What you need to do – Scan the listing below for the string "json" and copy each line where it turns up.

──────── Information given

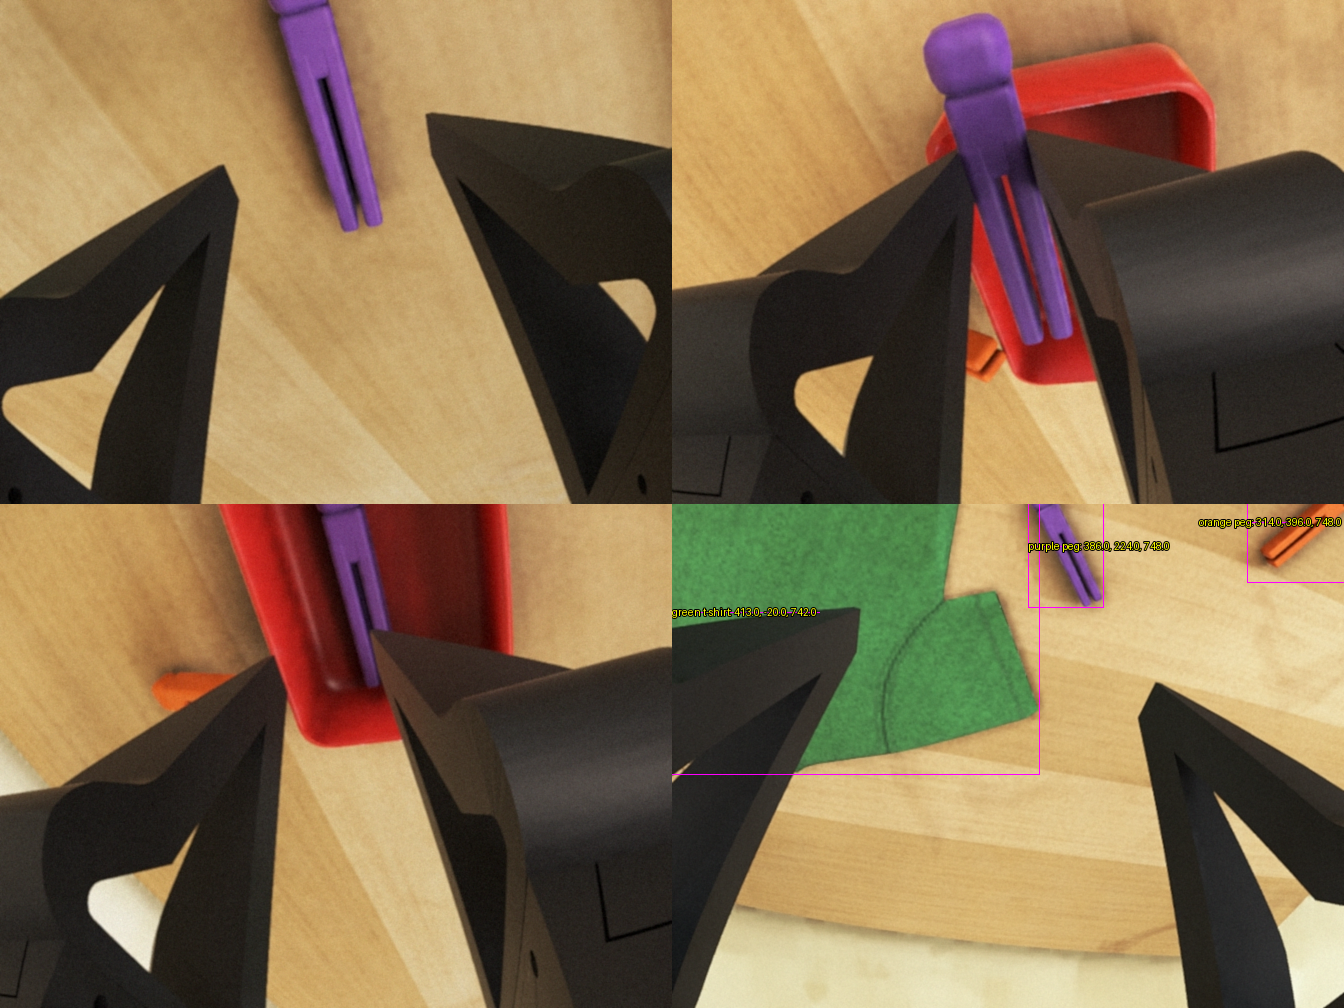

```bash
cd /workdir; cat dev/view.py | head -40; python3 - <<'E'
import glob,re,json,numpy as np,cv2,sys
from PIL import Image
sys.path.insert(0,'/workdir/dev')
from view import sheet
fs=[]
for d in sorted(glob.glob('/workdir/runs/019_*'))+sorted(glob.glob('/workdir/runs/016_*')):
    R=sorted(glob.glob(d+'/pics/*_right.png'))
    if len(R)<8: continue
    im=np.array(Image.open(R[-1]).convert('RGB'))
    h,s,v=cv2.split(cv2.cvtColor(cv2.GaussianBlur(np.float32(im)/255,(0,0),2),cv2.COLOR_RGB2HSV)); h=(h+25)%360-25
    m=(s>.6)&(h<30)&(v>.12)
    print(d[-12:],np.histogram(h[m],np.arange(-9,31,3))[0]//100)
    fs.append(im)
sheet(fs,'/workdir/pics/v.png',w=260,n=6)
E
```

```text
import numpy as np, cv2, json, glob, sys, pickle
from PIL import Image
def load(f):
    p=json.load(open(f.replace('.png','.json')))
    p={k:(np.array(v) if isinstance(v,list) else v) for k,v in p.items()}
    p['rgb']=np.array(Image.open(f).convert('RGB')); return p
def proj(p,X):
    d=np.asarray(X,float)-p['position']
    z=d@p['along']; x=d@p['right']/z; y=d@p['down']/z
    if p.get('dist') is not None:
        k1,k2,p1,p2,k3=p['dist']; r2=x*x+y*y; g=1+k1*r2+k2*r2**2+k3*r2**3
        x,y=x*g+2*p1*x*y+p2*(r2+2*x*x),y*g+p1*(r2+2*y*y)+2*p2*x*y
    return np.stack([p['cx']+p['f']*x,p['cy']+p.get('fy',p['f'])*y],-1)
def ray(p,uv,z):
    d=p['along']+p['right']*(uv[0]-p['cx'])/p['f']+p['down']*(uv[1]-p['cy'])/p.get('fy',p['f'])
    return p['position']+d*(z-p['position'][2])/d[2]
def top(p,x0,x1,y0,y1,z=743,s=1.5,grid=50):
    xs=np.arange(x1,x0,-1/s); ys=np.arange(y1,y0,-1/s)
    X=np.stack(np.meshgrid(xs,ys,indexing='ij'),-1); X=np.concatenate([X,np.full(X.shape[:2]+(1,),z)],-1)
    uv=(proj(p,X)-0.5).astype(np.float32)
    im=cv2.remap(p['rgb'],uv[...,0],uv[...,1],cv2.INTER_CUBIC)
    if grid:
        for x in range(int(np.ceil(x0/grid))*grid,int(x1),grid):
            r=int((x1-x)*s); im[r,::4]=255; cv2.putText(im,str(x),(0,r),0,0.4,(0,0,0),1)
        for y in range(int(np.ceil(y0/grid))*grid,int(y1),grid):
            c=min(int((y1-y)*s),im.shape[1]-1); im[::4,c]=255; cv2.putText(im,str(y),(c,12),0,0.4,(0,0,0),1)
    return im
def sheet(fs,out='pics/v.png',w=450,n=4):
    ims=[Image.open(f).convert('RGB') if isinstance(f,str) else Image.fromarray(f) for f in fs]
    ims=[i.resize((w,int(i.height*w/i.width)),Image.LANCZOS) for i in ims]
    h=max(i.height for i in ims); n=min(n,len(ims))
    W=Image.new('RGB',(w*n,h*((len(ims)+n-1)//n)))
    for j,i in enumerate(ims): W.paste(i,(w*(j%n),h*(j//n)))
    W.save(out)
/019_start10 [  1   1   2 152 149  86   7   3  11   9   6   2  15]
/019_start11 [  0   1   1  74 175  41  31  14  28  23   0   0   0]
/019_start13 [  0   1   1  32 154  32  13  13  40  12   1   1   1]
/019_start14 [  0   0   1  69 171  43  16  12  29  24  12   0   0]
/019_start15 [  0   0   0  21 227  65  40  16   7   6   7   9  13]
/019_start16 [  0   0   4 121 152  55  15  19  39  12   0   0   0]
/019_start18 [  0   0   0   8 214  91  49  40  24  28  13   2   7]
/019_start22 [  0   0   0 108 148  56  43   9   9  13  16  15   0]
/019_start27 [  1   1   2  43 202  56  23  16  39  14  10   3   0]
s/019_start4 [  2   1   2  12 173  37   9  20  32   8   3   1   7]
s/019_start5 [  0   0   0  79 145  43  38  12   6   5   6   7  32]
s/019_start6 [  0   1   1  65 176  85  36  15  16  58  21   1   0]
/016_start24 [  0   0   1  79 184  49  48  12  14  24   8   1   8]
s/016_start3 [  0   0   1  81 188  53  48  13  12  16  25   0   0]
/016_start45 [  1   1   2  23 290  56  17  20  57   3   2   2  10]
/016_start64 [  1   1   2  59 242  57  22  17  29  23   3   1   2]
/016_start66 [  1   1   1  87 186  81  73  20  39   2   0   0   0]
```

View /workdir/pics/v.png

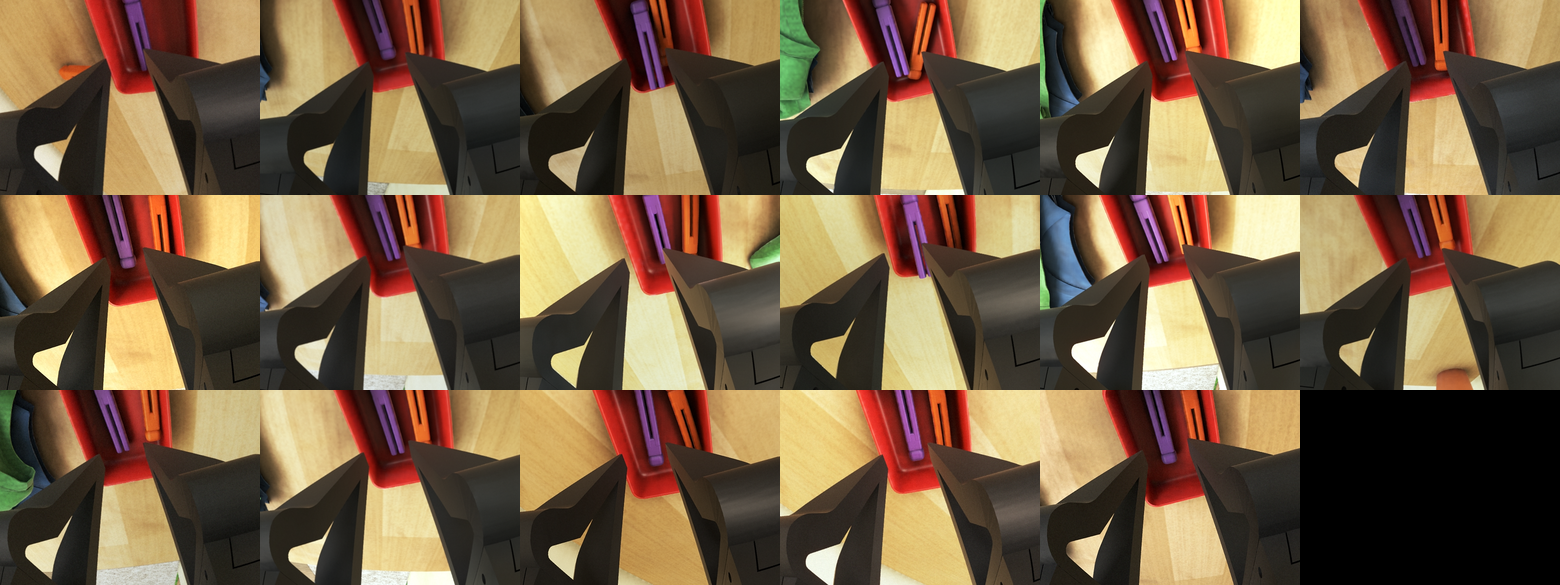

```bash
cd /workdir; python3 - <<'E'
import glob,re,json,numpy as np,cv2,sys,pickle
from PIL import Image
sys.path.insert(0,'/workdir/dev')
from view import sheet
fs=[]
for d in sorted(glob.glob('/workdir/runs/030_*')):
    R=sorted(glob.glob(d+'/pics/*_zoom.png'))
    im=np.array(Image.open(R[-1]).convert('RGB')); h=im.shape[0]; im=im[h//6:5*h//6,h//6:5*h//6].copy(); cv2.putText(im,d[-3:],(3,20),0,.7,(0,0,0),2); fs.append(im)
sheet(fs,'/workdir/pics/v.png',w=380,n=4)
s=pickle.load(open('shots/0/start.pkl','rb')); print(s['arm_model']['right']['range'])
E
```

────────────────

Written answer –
import glob,re,json,numpy as np,cv2,sys
import numpy as np, cv2, json, glob, sys, pickle
    p=json.load(open(f.replace('.png','.json')))
import glob,re,json,numpy as np,cv2,sys,pickle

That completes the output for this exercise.